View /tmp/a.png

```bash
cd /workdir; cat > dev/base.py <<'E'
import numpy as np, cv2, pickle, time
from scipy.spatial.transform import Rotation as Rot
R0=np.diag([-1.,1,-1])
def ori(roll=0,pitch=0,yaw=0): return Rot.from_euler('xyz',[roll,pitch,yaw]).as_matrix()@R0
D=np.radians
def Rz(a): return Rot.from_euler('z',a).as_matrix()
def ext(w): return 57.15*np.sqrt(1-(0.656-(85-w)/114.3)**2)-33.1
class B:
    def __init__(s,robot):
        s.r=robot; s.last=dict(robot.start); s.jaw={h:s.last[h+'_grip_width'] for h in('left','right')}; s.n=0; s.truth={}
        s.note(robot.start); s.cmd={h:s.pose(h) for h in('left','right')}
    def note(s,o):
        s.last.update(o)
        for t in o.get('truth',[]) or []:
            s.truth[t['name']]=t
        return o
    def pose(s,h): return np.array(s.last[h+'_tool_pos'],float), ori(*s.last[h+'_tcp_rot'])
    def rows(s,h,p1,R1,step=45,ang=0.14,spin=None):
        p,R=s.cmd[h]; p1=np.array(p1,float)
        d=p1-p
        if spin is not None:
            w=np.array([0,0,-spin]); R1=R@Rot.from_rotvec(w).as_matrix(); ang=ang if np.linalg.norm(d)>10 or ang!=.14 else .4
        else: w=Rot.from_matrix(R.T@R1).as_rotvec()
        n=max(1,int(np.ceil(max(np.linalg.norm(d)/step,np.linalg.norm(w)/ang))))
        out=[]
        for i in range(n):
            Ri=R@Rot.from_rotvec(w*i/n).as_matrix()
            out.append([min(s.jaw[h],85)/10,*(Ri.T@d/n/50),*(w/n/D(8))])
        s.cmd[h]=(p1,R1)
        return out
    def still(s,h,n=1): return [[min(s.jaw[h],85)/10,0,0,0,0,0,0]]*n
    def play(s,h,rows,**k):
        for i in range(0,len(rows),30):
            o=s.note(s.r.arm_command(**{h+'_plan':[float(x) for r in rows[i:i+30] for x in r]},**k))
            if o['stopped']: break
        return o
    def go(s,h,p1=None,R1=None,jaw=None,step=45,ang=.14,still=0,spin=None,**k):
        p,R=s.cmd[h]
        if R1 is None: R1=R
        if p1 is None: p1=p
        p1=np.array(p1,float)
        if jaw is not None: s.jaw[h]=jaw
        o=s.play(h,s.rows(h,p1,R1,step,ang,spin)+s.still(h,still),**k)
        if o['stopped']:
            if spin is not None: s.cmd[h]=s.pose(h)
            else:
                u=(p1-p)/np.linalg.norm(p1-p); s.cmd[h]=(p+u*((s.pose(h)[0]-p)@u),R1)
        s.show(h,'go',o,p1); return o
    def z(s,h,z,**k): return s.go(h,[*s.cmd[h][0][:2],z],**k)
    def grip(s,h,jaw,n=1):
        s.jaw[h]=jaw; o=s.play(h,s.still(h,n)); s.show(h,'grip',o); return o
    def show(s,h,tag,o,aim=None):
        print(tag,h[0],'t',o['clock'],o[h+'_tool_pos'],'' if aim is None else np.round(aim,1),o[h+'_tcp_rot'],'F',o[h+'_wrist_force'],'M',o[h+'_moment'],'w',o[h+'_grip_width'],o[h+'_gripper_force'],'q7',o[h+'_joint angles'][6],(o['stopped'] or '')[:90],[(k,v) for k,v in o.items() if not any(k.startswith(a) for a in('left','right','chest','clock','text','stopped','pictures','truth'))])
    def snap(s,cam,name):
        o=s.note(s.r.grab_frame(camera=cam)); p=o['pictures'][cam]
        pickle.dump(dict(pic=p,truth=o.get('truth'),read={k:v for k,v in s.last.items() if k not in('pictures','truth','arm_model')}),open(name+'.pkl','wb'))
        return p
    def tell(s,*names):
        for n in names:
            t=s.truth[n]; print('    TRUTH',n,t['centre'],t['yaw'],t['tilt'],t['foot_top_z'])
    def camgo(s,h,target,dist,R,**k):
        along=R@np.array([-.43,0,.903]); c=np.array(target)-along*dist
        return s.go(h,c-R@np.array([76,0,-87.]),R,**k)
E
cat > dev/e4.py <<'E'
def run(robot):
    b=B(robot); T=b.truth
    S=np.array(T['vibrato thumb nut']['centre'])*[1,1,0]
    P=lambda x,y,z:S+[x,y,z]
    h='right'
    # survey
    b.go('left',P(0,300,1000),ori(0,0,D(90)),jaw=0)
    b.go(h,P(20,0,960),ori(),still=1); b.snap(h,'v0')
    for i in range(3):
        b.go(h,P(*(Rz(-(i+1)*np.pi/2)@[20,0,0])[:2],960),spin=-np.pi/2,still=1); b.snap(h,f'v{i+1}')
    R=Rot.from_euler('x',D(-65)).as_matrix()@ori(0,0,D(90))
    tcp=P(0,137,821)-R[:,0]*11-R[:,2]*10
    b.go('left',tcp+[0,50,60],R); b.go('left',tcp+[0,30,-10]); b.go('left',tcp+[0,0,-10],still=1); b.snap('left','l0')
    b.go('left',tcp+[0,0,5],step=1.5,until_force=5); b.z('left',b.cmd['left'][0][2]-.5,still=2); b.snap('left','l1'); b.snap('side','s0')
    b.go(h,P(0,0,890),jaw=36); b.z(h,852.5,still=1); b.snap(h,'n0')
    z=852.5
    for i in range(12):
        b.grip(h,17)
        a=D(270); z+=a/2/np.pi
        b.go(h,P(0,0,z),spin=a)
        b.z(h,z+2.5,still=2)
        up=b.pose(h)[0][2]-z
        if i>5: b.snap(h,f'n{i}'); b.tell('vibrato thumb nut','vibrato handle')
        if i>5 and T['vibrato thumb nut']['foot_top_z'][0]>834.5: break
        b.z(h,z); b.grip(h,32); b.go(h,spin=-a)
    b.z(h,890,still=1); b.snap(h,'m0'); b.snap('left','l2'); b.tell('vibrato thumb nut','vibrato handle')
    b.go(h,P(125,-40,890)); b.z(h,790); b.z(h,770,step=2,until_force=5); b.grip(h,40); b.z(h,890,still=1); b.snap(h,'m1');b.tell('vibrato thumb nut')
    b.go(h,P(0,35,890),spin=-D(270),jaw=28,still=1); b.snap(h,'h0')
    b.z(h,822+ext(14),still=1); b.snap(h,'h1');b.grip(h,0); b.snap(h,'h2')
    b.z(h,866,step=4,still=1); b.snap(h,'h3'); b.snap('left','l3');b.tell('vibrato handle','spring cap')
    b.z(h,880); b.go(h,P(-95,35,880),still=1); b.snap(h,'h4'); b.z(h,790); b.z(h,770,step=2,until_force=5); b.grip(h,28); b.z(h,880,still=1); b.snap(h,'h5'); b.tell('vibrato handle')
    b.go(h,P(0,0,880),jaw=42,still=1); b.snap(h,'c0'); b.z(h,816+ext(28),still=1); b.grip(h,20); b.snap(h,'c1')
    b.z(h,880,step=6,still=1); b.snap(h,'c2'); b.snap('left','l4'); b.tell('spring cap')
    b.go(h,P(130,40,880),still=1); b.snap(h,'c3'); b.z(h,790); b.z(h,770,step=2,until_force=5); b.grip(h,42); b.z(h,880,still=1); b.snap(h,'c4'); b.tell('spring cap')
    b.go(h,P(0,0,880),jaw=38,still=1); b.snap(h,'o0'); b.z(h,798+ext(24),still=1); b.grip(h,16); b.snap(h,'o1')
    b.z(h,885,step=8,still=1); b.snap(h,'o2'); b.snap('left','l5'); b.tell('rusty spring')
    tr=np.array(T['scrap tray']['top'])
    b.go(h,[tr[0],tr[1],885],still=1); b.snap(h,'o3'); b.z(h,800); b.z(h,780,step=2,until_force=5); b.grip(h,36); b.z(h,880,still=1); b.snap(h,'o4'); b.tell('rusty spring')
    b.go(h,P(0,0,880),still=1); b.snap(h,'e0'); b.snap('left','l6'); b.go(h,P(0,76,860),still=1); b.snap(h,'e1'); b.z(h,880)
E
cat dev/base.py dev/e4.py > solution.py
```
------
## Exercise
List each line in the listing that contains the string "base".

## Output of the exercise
cd /workdir; cat > dev/base.py <<'E'
cat dev/base.py dev/e4.py > solution.py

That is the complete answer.